Authorities in the country’s most-populous state say the initiative will support local economic recovery and benefit tens of thousands of NSW residents who rely on the international education sector – worth $14.6 billion in 2019 – for work.
The program will see students adhere to quarantine requirements in purpose-built student accommodation and NSW treasurer Dominic Perrottet has emphasised that it will not “come at the expense of returning Aussies”, and will come “at no cost to taxpayers”.
“[The state] will continue to bring back 3,000 people per week – well more than any other state,” he said.
The federal government in Australia has consistently insisted that priority for return to the country will be given to Australian citizens stranded overseas.
“International education is our second most valuable export and we need to do what we can to help students return and revive this sector as quickly as possible,” Perrottet said.
“If we don’t act fast, students will turn to other overseas destinations”
“Typically, we have more than 250,000 international students studying in NSW each year and they directly supported over 95,000 local jobs prior to the pandemic. If we don’t act fast, students will turn to other overseas destinations and it could take the sector decades to recover.”
Supported by NSW Health and NSW Police, the “gradual approach… will enable us to closely manage the process and ensure community health is not compromised”, he added.
It is hoped the initiative will be a step towards opening up the country to students stranded overseas. However, some students have been frustrated by the mixed messages coming from federal and regional governments in Australia, voicing concerns using the #LetUsBackToAus hashtag on social media.
“This program has carefully considered the personal, social and academic aspects of our students, to ensure they successfully resume their studies and re-join NSW’s vibrant, multicultural community as soon as possible,” said Barney Glover AO, on behalf of the NSW vice-chancellors’ committee.
“We are excited to finally welcome back international students to experience the world-class education, training and research that makes NSW such an attractive destination for education.”
In the past two weeks, South Australia also approved a plan to allow around 160 international students return to the state fortnightly. It is also awaiting final approval from the federal government.
“Universities around the country have been making careful plans, in collaboration with health authorities, government and industry, for the safe return of students from low-risk nations,” Universities Australia chief executive Catriona Jackson highlighted.
“It is pleasing to see progress in NSW, where international students play a large role in cultural and economic life.
“There are now more than 50,000 higher education students studying with NSW institutions who are out of the country, and it would be wonderful to see some of them safely on our shores.

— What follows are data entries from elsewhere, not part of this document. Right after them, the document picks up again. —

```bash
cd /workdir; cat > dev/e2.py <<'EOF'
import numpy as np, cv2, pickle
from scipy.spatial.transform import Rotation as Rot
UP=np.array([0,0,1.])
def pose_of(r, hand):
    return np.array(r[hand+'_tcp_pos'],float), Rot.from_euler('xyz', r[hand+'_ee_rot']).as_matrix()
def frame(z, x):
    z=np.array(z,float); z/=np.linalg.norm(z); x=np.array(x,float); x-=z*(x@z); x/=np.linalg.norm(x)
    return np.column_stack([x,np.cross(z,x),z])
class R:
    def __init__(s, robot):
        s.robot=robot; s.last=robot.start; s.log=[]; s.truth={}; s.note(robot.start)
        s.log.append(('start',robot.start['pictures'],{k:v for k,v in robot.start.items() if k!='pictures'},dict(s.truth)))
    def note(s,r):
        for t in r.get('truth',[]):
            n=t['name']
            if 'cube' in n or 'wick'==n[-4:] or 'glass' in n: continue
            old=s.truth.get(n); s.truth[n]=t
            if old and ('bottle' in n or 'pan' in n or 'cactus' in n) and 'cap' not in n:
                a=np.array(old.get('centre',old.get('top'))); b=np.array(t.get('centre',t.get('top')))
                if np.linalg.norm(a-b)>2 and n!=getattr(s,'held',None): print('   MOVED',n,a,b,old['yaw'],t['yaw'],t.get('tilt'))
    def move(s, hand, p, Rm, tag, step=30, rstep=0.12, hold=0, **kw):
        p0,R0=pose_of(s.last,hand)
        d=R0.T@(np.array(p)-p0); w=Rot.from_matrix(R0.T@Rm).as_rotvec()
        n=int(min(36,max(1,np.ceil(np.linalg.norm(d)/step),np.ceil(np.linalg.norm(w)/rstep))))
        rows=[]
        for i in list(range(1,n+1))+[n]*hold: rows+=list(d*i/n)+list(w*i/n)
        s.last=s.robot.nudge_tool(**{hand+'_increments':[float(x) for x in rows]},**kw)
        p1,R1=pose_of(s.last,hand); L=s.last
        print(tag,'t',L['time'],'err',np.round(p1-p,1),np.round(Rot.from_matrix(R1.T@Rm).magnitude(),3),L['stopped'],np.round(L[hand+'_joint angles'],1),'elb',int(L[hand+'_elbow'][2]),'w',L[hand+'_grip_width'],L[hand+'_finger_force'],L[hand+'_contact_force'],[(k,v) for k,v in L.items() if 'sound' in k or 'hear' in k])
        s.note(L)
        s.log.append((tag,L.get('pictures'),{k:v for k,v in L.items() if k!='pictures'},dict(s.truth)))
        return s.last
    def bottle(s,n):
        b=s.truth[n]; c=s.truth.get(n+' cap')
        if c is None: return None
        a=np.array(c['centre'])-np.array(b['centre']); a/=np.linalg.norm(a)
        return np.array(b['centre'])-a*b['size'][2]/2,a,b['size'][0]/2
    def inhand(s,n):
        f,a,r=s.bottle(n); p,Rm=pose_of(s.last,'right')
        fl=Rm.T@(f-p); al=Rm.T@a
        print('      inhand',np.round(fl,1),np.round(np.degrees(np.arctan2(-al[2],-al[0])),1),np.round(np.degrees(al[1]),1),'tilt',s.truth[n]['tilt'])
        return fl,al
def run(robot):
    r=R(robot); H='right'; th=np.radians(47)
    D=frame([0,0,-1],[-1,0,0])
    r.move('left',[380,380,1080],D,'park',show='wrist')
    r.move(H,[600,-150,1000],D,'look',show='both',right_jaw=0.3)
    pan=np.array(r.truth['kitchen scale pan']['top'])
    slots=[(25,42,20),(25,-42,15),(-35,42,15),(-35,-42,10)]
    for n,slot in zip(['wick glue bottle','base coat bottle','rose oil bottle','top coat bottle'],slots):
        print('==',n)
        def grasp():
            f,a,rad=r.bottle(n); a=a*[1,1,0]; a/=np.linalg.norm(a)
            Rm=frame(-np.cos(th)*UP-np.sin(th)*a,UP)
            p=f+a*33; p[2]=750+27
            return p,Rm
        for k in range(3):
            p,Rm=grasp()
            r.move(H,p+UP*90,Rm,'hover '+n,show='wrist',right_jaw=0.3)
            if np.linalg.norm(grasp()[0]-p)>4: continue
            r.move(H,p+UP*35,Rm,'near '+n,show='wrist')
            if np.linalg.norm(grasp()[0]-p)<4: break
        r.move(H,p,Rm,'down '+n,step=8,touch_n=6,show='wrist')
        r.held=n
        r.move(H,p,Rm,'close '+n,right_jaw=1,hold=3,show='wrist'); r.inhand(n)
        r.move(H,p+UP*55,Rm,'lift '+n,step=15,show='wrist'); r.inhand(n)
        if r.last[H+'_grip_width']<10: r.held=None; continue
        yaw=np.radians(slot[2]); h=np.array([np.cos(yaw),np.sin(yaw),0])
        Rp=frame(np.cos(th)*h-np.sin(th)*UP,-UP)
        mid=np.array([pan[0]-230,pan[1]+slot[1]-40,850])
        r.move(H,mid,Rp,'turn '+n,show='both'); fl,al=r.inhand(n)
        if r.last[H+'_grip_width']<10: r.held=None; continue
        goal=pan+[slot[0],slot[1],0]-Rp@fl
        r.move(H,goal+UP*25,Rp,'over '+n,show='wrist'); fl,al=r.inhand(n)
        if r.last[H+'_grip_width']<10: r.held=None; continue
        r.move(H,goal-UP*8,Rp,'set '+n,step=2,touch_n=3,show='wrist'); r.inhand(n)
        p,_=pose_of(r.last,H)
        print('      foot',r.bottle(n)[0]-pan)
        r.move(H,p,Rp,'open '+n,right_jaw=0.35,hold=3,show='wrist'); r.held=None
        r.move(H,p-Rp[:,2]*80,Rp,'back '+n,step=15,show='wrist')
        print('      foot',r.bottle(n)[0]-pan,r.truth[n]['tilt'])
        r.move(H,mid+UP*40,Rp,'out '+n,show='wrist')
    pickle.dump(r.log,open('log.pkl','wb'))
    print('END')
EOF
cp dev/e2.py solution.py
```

“Universities Australia has been calling for a national plan for the safe return of students from low-risk nations for some time, as part of a careful reboot of Australia’s economy.”
“We are encouraged by the progress of this scalable Safe Pathway Pilot Plan in NSW,” said Council of International Students Australia president Belle Lim.
“We have been waiting for a long time, but we look forward to welcoming our friends and peers back”
“International students stranded outside Australia have suffered tremendously over the past 15 months,” she reminded. A recent CISA survey found that 93% of international students stranded overseas have experienced significant mental health issues.
“We have been waiting for a long time, but we look forward to welcoming our friends and peers back,” she said, adding the plan “sends a great message to international students studying online offshore that there is hope that things will return to normal again”.
“It is expected to be slow at the start, but we hope this proof of concept can be scaled up to bigger number and more plans from other states soon.”
The plan is “an important first step”, but is is very limited in scale and scope, said Troy Williams, chief executive of Independent Tertiary Education Council Australia.
“Most independent higher education providers are excluded from the proposed arrangements and it’s of little value to the tens of thousands of vocational education and training students looking to study in NSW.
“ITECA continues to engage with the NSW government on a more considered and expansive plan for the return of international students to the state.”